Vokoun is still with the Pittsburgh organization, but hasn't played an NHL game since last spring due to ongoing issues with a blood clot. Fleury's current backup Jeff Zatkoff has never played in the postseason and doesn't seem to be an option for Bylsma.

When asked if he believed Fleury would bounce back in Saturday's home Game 5, Pittsburgh's coach responded by saying, "I do."

Bylsma, who also was the head coach for Team USA at the Sochi Olympics, steered Pittsburgh through a rash of injuries en route to a division title in 2013-14. However, it's getting the most of his troops in the playoffs in recent years that has been the real concern for Bylsma.

Like Fleury, Pittsburgh's head coach is in some ways a victim of his own early success with the Pens. Bylsma replaced Michel Therrien as head coach in February of 2009, and a few months later he and Fleury helped lead the Pens to their first Stanley Cup title since 1992.

However, in four postseasons since that championship, the Penguins have lost in the opening round twice and only managed to make it past the second round last spring. That is monumentally disappointing for a franchise which enters every season with aspirations of winning it all. If a first-round exit in 2014 gets added on top of the pile, it could be time to think about making big changes to the makeup of this team.

The lofty expectations are largely a result of Crosby and Malkin's presence on the same team, as the duo give the club one of, if not the best, 1-2 centermen combinations in the league. Although each player has registered four assists in this postseason, Crosby and Malkin are clearly not playing at the top of their games against Columbus.

The NHL's leading scorer in 2013-14, Crosby is the prohibitive favorite to win the Hart Trophy as league MVP. Malkin battled injuries this season but still managed to record 23 goals and 72 points over 60 games.

The Pens have other talented skaters up front and on defense, but James Neal, Chris Kunitz and Kris Letang aren't going to shoulder the blame so long as all-world players like Crosby and Malkin are not pulling their weight.

So, is Bylsma being let down by his players or is it the other way around? If general manager Ray Shero believes the latter argument is the truth, Bylsma could be coaching for his job in this series. If the GM thinks the former theory is correct and Pittsburgh suffers another early playoff exit in 2014, we could see a big roster turnover in the Steel City this summer.

Pittsburgh, of course, could change the conversation with a strong showing in Game 5. Bylsma is confident that can happen, but only if everybody elevates their play.

"We have to respond, from Sidney Crosby right down through our lineup.

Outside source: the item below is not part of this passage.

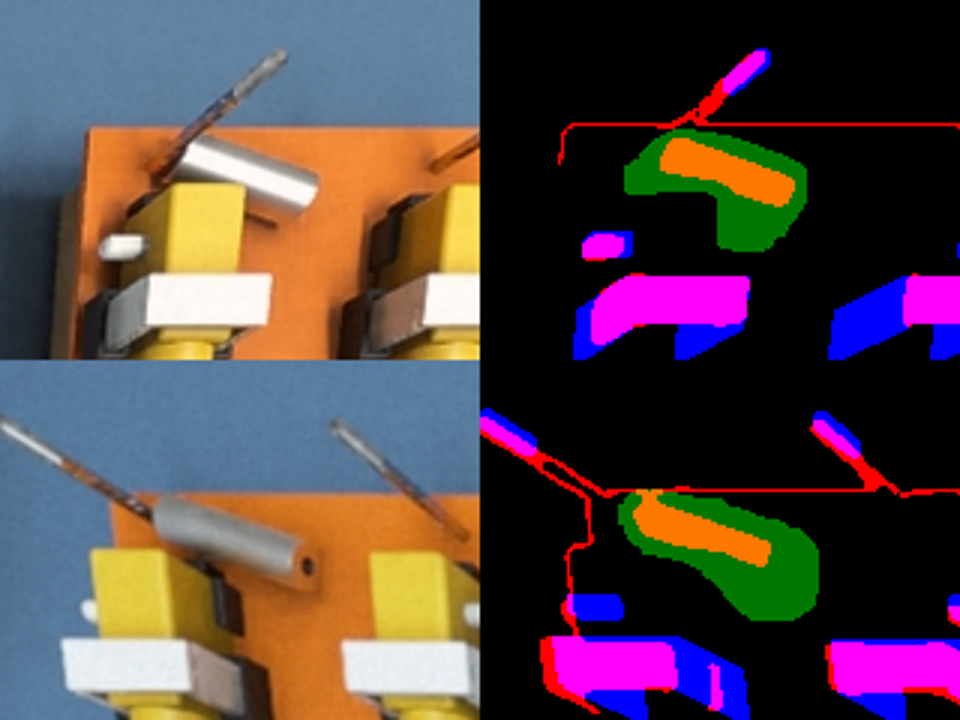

We have to respond as a team, Marc-Andre Fleury and the whole group," Bylsma said after the Game 4 meltdown.

The Pens, obviously, stand an excellent chance at righting themselves and winning this series, but getting past the Blue Jackets, who had never won a playoff game before this spring, is not something for Pittsburgh to rejoice about.

Anything less than a trip to the Stanley Cup Finals will just be lumped in with every other disappointing postseason the Pens have suffered through since the 2009 title. The only difference is another early exit in 2014 will make it nearly impossible for Shero and the Pittsburgh brass to act like everything is fine.

Whether it be due to Fleury's struggles, Bylsma's inadequacies behind the bench or a lack of production from Crosby and Malkin, if the Pens go down in flames this spring, then something has to change.